Civil Rule 60(b) consists of six numbered paragraphs, five of which set forth specific grounds for granting relief from a final judgment or order:
(1) mistake, inadvertence, surprise, or excusable neglect;
(2) newly discovered evidence that, with reasonable diligence, could not have been discovered in time to move for a new trial under [Civil] Rule 59(b);
(3) fraud (whether previously called intrinsic or extrinsic), misrepresentation, or misconduct by an opposing party;
(4) the judgment is void; [or]
(5) the judgment has been satisfied, released, or discharged; it is based on an earlier judgment that has been reversed or vacated; or
applying it prospectively is no longer equitable . . . .
Kwok neither alleged nor established any of these grounds.

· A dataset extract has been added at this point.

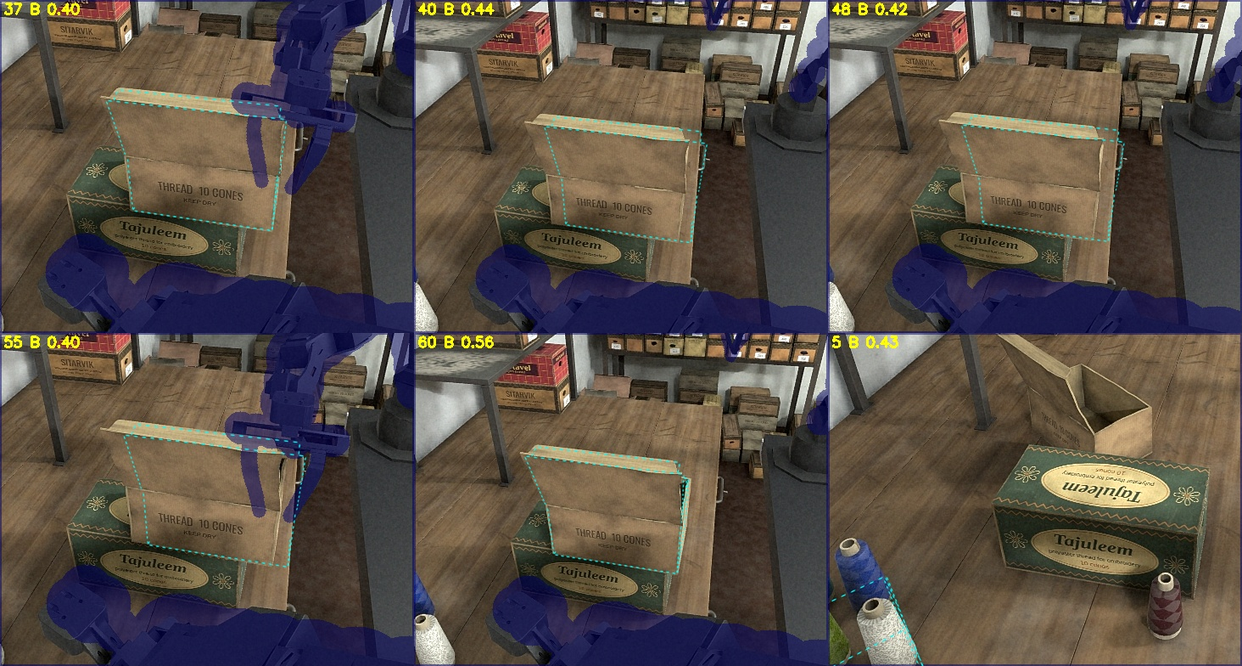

Civil Rule 60(b)(6) is a catchall provision, which authorizes the bankruptcy court to grant relief for "any other reason that justifies relief." But relief under Civil Rule 60(b)(6) only is appropriate when the movant demonstrates "exceptional or extraordinary circumstances[.]" In re Negrete, 183 B.R. at 197; see also United States v. Alpine Land & Reservoir Co., 984 F.2d 1047, 1049 (9th Cir. 1993) (stating that relief under Civil Rule 60(b)(6) "is available only where extraordinary circumstances prevented a litigant from seeking earlier, more timely relief."). Kwok neither alleged nor established such circumstances.
Accordingly, we AFFIRM.
[*] This disposition is not appropriate for publication. Although it may be cited for whatever persuasive value it may have, see Fed. R. App. P. 32.1, it has no precedential value, see 9th Cir. BAP Rule 8024-1.